Foi um dos tratamentos mais revolucionários do câncer de mama, e, por ser tão inovador na época, era também polêmico. Quando começou a ser conhecido, o método de Gentil chegou a ser ironizado por médicos e pesquisadores de outros países.
Em 1975, quando o brasileiro apresentou os primeiros resultados de sua cirurgia em uma reunião entre especialistas no Hospital A.C. Camargo, foi criticado pelos defensores da técnica de Halsted: Umberto Veronesi, de Milão; Jerome Urban, responsável pela área de mama do Memorial Hospital, onde Gentil havia feito residência; e os brasileiros Adair Eiras, do Instituto Nacional de Câncer, e José B.S. Neto, do A.C. Camargo.
Tempos depois, esses mesmos cirurgiões reconheceram que uma revolução acontecia naquele momento com relação ao tratamento do câncer de mama e, passados alguns anos, o doutor Veronesi apresentou ao mundo a quadrantectomia, técnica mais conservadora ainda que a de Fernando Gentil, em que se retira somente um quarto da mama.
O médico ficou mundialmente conhecido a partir de então. As 60 primeiras experiências de Gentil testando o novo tratamento foram publicadas na década de 1980 no Journal of Surgical Oncology e a “cirurgia do Gentil”, como era conhecida a sua técnica no Hospital A.C. Camargo, se popularizou pelo mundo, tornando o procedimento de Halsted obsoleto.
O câncer de mama
Os primeiros registros referentes ao câncer de mama datam da Antiguidade. Há mais de 3500 anos, os egípcios já a descreviam, como comprova um papiro no qual falam de inchaços incuráveis que aumentavam os peitos.
O conhecimento sobre o funcionamento e o interior do corpo humano era mínimo, e qualquer tipo de mal era encarado como uma batalha contra espíritos amaldiçoadores que habitavam o corpo doente.
Em 480 a.C., Hipócrates, que começou a olhar mais para o interior do corpo de seus pacientes do que para as supostas forças ocultas ao redor, entendeu que a função do médico deveria ser equilibrar os humores que o enfermo possuía dentro do corpo – a saber: sangue, fleuma, bílis amarela e bílis negra – e que o câncer era causado por excesso de bílis negra.
Foi ele quem batizou a doença com o nome que conhecemos – para ele, os tumores pareciam ter patas como as de um caranguejo. No início do primeiro milênio, o médico grego de origem romana Claudio Galeno deu o norte do que seria a base da medicina pelos séculos seguintes: controle da dieta e melhoria da higiene.
Com a dissecação de seres humanos proibida em seu tempo, costumava basear seus estudos abrindo e analisando o corpo de macacos (muitas vezes ainda vivos) e experimentando ideias em outros animais.

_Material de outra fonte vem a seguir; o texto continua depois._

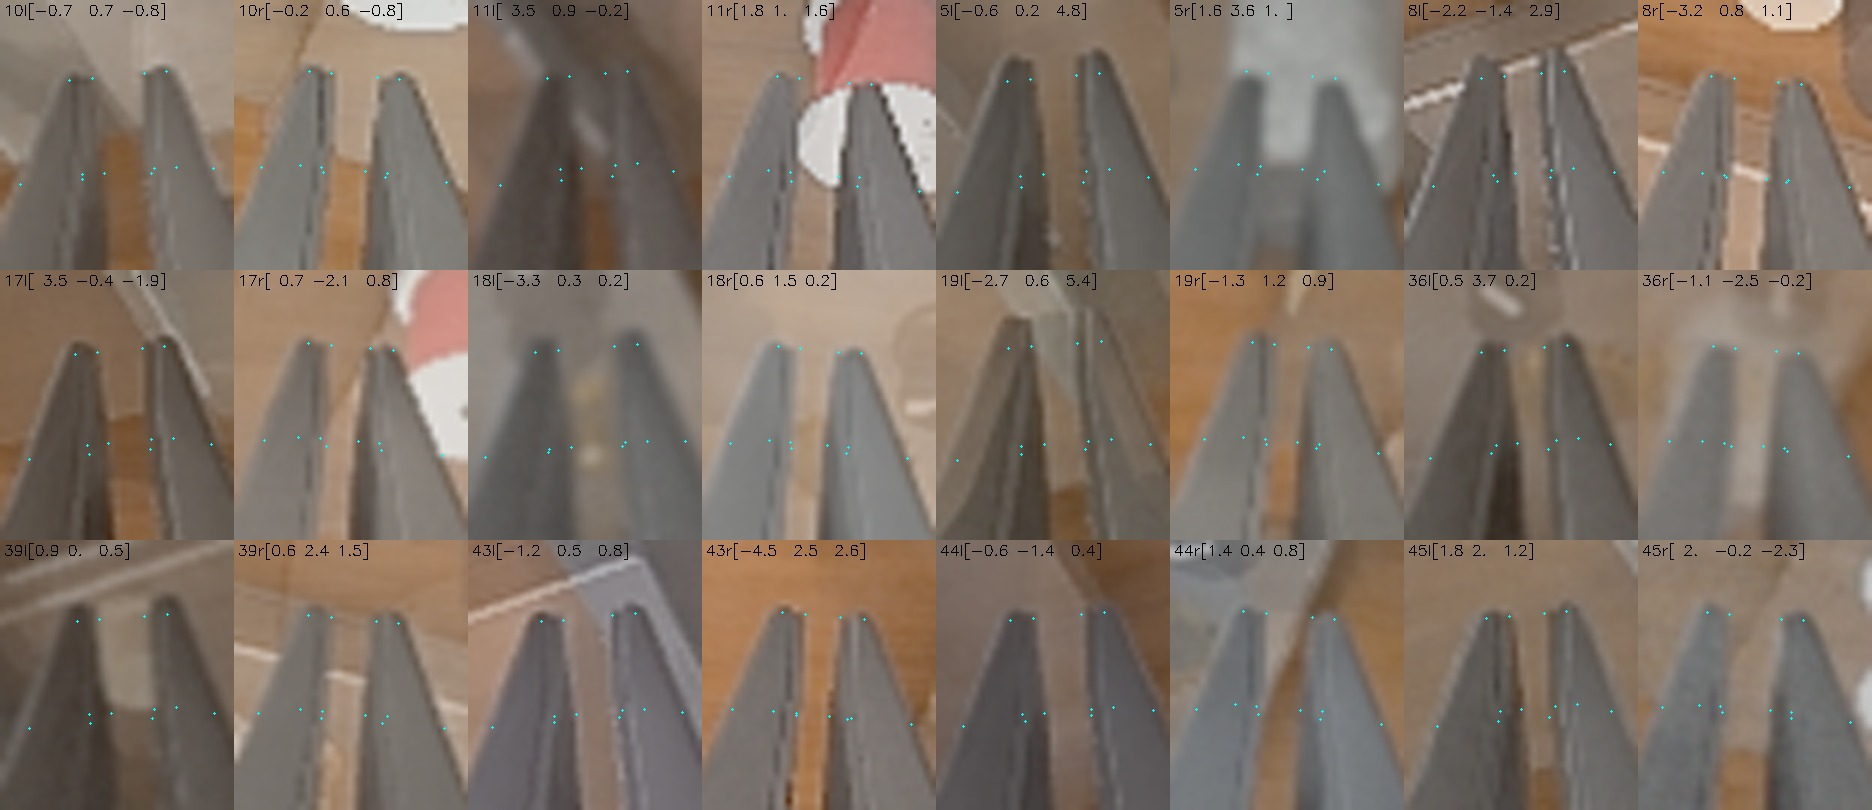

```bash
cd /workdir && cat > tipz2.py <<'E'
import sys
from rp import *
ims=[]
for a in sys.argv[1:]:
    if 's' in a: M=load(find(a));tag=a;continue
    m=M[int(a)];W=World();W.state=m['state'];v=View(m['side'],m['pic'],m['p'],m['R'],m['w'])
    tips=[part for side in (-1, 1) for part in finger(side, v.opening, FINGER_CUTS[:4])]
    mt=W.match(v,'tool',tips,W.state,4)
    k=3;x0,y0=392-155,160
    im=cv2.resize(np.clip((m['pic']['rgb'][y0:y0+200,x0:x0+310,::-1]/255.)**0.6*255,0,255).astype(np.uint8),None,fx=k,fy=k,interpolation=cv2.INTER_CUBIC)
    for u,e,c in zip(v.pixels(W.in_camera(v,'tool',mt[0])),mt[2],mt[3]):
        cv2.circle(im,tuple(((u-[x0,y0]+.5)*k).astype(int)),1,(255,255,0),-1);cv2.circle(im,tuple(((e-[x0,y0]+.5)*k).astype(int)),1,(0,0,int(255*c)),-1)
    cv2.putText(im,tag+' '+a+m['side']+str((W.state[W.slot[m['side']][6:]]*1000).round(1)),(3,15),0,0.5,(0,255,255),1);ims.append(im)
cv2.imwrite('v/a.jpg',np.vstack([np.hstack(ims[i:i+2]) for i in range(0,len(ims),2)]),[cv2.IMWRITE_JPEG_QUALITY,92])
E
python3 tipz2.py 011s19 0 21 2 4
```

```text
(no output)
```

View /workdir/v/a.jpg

No século 16, após abrir, vasculhar e estudaruma quantidade significativa de pessoas mortas, o belga Andreas Vesalius, considerado o “pai da anatomia moderna”, conclui sua enciclopédia sobre o corpo humano, em 1543.
Os sete volumes de 'De Humani Corporis Fabrica' (Da Organização do Corpo Humano) se dividiam em ossos, músculos, sistema circulatório, sistema nervoso, abdômen, cérebro, coração e pulmões. Esses avanços fizeram com que no final do século 17 a teoria de que o câncer vinha do excesso de bílis negra começasse a ser questionada.
O alemão François de la Boë Sylvius indicou que a doença poderia ser consequência de um processo químico pelo qual os líquidos linfáticos passavam. O francês Claude-Deshais Gendron, já no século 18, cogitou que o câncer era a consequência de problemas nos nervos e tecidos glandulares.
Pouco antes disso, uma teoria estapafúrdia: como a ocorrência de câncer de mama em freiras era bastante alta, em 1713 o italiano Bernardino Ramazzini sugeriu que a doença seria consequência da falta de sexo. O problema também foi atribuído ao leite que se coalharia no peito, a inflamações de pus, à esterilidade, a transtornos mentais depressivos e até ao estilo de vida sedentário de certas mulheres.
Um dos primeiros médicos a realizar nesse século com sucesso uma mastectomia, removendo os gânglios linfáticos, tecido mamário e alguns músculos da região foi o cirurgião também francês Jean-Louis Petit. Em 1895, o escocês George Beatson notou que, ao remover o ovário de uma de suas pacientes, o tumor no peito encolheu – isso graças às mudanças hormonais provocadas pela ação –, e tal prática passou a ser adotada.
Escolhas difíceis
Aliando a técnica de Halsted à de Beatson, o câncer de mama promoveu uma difícil escolha para as mulheres: conviver com a doença até onde fosse possível ou retirar o tumor e, consequentemente, partes do corpo (um tabu para além da própria doença naquela época). Somente na segunda metade do século 20 que pesquisadores começaram a indicar que o câncer talvez não fosse algo pontual.
O americano Bernard Fisher sugeriu que a doença poderia avançar por metástases e, na década de 1970, propôs cirurgias mais simples seguidas de radioterapia e quimioterapia, eficazes tanto quanto as técnicas de William Halsted, porém, embora ainda agressivas, muito mais cautelosas para as mulheres.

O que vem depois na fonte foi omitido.